Founder of the first ruling dynasty of the Magadha Empire

Brihadratha I (बृहद्रथ) was the founder of the legendary Brihadratha dynasty, the earliest ruling dynasty of Magadha featured in Hindu literature. He established Magadha on the banks of the river Ganges, transferring the centre of power from Chedi, a neighbouring kingdom, to the newly settled Magadha. During his reign and that of his son Jarasandha, Magadha became a major power of the land. He had a daughter named Shashirekha who was the second wife of Dhrishtadyumna.

Brihadratha was the eldest of the five sons of Vasu, (also known as Uparichara Vasu) the Kuru king of Chedi and his queen Girika. His father was the ruler of Chedi and Brihadratha established Magadha at the border of Chedi Kingdom. He is mentioned in the epic Mahabharata and the Puranas. The name of Brihadratha is also found in the Rigveda (I.36.18, X.49.6).

==Etymology==
The name is a combination of bṛhat meaning 'great' or 'huge', and ratha meaning 'chariot'. Therefore, the name Brihadratha (बृहद्रथ; IAST: Bṛhadratha) can be assumed to be meaning "someone with a great/huge chariot".

==Literature==
Brihadratha established his dynasty in Magadha. Ripunjaya was the last in his lineage, who was killed by his minister in 682 BCE.

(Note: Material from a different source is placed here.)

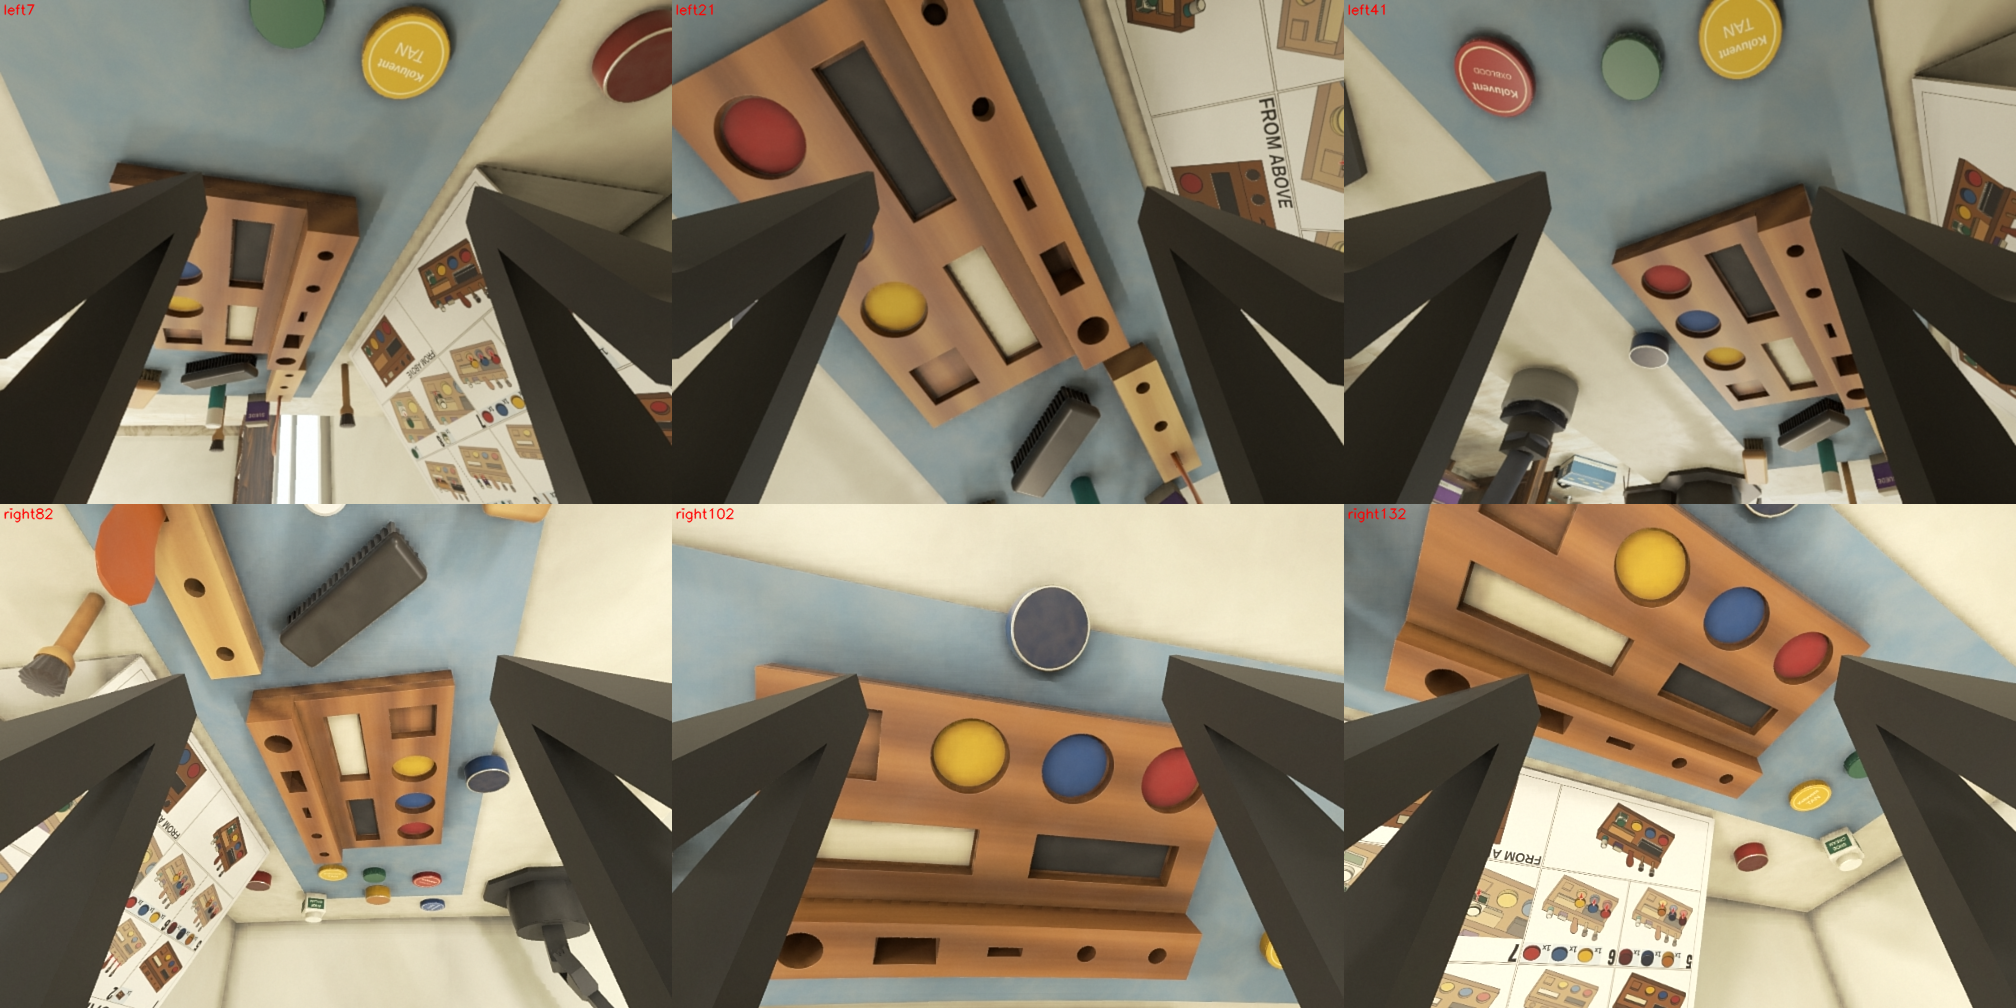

All the Puranas mention his sister Amna, as his successor. Kushagra was succeeded by his son Vrishava (or Rishava). Pushpavanta (or Pushyavanta or Punyavanta) was the son of Vrishava. Pushpavanta was succeeded by his son Satyahita (or Satyadhrita). Satyahita's son was Sudhanvana (or Sudharmana, Dharmatma, or Dhanusha). Dhanusha was succeeded by his son Sarva (or Urja or Jatu or Jahu or Jantu). Sarva was succeeded by his son Sambhava. According to the Agni Purana, Sambhava was succeeded by his son Jarasandha, the noted warrior king mentioned in the Mahabharata. However, all other Puranic genealogical lists mention the name of Brihadratha again between either Jantu and Jarasandha or Sambhava and Jarasandha. Jarasandha was succeeded by his son Sahadeva who was killed in the Kurukshetra War.